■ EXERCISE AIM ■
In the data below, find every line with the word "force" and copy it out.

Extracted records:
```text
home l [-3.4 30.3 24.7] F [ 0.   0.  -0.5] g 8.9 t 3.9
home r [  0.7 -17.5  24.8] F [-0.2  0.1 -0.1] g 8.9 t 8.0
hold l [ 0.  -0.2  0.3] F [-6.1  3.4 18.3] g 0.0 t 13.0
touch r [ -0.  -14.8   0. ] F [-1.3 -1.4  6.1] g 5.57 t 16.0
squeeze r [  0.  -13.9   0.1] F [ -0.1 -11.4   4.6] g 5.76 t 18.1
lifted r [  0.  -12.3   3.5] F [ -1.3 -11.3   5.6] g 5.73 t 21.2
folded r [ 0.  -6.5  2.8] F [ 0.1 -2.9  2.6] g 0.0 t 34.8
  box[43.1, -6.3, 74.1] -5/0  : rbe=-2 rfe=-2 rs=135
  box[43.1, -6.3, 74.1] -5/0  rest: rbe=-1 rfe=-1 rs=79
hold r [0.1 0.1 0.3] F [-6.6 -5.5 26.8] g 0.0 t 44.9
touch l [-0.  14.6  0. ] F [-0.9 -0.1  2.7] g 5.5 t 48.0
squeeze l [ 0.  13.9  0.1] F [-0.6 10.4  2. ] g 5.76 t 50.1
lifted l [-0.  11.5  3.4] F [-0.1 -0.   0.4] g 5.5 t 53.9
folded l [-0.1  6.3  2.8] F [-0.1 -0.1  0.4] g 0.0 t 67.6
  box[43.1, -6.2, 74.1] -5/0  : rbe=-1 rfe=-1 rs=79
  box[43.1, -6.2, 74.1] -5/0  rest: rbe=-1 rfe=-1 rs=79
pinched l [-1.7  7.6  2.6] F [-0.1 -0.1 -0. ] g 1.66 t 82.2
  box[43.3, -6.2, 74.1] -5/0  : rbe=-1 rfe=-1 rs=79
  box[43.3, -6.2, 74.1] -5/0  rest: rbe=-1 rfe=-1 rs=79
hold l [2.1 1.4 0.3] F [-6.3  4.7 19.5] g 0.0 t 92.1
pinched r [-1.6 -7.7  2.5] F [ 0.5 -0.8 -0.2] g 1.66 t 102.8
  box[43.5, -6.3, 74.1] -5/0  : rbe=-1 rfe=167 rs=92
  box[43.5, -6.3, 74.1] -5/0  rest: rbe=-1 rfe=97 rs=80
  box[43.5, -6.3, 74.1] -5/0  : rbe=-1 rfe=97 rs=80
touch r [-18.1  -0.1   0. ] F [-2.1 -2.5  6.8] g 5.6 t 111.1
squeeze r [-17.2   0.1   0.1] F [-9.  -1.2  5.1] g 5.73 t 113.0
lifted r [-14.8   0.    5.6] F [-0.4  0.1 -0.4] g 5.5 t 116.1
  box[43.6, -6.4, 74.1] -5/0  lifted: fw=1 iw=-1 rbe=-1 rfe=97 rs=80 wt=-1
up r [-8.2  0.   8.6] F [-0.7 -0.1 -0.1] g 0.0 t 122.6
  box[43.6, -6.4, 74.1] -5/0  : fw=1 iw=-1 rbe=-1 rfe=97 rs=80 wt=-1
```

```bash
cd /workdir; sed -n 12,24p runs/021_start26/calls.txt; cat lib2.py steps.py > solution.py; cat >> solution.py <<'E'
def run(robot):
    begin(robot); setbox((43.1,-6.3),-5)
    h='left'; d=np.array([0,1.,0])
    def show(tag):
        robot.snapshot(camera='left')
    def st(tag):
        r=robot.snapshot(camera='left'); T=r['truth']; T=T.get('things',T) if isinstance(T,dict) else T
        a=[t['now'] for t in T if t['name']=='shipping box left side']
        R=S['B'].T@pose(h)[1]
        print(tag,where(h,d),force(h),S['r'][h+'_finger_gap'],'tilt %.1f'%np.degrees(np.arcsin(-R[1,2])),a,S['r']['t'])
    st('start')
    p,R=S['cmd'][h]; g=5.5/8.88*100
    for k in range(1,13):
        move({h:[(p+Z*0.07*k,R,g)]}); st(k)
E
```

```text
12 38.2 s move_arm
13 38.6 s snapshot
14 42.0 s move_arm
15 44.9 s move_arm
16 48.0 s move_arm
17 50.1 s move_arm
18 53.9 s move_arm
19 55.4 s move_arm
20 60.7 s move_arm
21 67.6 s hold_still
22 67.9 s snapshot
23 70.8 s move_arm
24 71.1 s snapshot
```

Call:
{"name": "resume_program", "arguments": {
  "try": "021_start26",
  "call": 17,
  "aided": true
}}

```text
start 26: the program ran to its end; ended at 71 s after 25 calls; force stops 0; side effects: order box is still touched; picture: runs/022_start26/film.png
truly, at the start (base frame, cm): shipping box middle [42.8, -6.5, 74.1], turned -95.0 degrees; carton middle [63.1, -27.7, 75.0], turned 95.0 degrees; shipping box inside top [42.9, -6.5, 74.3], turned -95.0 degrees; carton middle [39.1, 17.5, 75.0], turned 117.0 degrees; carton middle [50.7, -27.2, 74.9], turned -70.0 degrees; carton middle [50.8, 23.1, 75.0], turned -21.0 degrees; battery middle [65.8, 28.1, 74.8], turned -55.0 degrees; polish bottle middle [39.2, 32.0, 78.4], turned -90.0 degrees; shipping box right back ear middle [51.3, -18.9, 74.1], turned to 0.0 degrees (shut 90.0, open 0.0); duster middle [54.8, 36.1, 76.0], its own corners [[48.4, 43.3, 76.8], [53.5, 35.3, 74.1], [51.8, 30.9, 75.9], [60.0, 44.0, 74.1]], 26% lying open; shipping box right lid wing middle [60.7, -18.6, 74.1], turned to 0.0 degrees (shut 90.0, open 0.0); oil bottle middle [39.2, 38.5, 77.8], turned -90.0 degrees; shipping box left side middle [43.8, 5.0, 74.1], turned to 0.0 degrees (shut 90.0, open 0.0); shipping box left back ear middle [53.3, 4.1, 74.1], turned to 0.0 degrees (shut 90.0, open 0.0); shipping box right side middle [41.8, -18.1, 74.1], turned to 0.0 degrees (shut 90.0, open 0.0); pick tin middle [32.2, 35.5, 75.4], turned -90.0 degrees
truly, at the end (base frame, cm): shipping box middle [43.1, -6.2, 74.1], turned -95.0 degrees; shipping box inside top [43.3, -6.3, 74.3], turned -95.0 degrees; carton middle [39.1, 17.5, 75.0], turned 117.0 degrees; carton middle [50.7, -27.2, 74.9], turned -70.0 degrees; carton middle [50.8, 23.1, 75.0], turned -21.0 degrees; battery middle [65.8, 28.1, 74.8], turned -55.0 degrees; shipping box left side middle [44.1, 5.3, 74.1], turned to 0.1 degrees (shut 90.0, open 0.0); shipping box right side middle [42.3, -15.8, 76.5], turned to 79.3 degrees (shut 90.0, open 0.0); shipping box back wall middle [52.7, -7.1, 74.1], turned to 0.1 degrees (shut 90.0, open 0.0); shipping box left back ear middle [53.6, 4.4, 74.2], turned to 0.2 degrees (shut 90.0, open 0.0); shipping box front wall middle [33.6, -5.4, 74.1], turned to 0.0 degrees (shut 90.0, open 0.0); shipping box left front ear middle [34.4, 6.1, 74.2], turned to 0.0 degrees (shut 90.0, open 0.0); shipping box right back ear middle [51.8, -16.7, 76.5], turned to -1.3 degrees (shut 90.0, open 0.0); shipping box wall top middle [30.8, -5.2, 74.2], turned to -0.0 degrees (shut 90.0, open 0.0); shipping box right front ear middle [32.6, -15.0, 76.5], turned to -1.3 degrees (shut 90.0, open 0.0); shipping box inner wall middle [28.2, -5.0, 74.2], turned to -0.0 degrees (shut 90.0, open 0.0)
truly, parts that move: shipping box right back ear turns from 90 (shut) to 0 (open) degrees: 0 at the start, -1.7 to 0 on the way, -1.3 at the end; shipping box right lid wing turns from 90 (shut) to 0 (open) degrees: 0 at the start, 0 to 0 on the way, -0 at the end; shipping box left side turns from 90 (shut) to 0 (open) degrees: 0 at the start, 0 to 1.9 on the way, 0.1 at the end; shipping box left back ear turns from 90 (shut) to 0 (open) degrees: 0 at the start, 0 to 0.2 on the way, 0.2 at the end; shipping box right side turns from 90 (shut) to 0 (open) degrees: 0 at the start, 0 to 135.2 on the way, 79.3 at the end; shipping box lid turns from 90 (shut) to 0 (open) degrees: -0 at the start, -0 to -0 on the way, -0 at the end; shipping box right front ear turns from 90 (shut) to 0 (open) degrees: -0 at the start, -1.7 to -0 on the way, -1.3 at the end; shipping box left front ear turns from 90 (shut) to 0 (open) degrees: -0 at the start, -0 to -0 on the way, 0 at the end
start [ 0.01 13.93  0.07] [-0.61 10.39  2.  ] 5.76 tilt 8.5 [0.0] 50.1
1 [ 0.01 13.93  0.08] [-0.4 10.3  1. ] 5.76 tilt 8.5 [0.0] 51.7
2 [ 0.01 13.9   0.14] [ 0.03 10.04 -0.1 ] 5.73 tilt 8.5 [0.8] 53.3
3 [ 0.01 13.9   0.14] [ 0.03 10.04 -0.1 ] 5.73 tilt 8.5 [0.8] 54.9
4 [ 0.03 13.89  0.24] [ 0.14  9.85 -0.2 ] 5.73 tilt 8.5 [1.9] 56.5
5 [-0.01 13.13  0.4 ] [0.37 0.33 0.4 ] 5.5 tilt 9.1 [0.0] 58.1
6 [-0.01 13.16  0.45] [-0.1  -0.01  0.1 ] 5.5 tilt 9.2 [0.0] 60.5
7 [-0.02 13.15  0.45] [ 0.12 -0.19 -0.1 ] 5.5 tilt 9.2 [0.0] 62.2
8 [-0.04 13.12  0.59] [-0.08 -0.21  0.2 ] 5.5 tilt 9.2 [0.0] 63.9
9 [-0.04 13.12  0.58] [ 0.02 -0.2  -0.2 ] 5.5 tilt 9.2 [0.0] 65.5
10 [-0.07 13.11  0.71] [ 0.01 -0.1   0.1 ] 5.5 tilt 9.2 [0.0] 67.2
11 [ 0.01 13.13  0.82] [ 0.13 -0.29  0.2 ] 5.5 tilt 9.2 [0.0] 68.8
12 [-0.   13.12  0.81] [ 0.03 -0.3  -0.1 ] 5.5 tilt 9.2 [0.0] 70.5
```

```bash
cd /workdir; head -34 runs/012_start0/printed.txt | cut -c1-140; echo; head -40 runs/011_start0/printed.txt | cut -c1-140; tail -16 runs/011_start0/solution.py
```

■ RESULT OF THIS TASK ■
        print(tag,where(h,d),force(h),S['r'][h+'_finger_gap'],'tilt %.1f'%np.degrees(np.arcsin(-R[1,2])),a,S['r']['t'])
start 26: the program ran to its end; ended at 71 s after 25 calls; force stops 0; side effects: order box is still touched; picture: runs/022_start26/film.png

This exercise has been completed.